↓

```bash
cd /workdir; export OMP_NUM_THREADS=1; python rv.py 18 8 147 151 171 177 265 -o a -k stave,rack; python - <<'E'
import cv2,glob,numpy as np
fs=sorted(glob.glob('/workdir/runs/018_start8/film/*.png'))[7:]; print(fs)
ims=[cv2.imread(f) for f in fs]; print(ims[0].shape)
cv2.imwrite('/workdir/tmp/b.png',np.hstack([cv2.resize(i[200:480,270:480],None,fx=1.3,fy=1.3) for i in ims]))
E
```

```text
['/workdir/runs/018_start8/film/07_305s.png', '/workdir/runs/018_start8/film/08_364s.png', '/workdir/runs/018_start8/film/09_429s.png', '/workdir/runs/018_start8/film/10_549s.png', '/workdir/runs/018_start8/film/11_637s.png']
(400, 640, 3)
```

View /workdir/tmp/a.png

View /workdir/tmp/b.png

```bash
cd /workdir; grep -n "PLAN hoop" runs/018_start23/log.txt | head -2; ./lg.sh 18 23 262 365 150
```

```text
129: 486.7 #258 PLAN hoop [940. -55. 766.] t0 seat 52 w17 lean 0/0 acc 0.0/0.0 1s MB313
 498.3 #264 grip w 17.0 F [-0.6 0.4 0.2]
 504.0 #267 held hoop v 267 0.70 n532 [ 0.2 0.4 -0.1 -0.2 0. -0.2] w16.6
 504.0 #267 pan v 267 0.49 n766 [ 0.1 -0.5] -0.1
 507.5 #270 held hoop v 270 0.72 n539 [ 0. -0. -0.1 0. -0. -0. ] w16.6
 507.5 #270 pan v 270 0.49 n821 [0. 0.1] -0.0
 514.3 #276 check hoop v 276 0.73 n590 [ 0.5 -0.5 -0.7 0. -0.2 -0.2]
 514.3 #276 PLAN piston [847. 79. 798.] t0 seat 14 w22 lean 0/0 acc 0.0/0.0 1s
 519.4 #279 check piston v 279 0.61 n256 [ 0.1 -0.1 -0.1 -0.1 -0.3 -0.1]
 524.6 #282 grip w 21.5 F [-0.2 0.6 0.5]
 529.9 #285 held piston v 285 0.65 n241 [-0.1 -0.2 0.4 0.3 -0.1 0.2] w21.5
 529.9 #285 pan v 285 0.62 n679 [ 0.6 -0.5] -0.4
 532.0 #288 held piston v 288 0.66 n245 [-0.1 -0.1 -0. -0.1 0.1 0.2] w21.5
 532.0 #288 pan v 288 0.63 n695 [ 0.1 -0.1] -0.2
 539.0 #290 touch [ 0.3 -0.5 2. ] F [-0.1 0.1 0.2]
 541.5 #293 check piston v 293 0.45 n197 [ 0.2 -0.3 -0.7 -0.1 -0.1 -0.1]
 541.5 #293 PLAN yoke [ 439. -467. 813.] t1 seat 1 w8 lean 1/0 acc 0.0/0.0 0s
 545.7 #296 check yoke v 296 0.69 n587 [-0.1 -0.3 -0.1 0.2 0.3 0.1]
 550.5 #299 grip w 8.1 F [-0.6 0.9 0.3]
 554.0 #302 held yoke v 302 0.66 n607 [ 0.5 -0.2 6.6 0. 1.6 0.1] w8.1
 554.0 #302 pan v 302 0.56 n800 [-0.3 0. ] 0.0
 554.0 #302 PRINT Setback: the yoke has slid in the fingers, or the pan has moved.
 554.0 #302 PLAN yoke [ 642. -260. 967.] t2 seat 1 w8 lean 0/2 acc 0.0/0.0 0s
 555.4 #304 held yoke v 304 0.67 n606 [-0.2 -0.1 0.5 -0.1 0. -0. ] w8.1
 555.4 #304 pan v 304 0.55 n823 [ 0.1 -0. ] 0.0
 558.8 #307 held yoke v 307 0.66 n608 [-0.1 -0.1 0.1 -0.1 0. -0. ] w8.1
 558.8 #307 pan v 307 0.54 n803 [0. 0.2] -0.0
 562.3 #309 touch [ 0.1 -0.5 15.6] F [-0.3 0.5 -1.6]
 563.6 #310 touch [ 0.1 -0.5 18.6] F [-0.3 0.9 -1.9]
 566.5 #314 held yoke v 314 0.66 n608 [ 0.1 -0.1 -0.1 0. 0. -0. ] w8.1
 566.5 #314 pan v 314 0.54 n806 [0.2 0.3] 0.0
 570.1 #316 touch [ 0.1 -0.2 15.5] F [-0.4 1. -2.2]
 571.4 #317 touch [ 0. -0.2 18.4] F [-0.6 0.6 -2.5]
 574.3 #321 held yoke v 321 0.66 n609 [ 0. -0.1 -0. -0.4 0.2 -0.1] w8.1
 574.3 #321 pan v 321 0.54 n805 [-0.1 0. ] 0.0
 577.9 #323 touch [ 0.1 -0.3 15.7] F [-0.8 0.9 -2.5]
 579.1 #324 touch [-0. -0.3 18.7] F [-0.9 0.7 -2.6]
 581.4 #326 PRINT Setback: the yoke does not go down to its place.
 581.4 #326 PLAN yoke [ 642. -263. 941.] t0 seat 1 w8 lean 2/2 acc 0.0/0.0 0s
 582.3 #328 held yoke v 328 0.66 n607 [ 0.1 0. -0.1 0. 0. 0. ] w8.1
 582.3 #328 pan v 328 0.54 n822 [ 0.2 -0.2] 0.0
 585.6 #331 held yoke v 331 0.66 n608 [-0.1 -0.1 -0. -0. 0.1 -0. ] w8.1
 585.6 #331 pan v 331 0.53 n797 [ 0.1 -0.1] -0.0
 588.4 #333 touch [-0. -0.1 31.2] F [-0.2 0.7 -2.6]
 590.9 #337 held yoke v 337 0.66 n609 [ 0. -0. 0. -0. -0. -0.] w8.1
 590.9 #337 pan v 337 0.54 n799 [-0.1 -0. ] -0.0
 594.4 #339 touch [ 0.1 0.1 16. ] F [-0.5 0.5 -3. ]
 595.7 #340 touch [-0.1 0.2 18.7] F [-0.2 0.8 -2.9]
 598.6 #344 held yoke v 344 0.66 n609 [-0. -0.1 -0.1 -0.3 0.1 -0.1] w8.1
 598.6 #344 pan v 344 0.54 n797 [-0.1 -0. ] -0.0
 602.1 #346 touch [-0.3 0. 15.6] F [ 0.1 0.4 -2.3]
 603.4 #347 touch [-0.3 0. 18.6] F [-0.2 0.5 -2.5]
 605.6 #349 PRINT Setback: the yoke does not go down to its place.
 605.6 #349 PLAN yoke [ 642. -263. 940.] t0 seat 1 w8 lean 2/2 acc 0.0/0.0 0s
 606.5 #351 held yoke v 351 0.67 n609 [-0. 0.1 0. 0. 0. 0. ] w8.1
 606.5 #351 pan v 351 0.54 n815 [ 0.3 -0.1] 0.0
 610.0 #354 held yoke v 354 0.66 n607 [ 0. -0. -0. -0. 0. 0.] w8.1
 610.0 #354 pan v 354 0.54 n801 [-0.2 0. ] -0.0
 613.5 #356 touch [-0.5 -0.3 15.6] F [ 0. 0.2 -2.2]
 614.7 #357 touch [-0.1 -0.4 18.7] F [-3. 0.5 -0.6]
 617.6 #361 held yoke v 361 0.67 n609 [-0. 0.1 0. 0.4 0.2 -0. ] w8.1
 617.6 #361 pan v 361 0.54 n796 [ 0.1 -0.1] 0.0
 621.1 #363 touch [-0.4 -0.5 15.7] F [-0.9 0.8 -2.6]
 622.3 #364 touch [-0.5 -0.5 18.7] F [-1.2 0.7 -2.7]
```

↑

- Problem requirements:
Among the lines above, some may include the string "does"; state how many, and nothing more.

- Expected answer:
2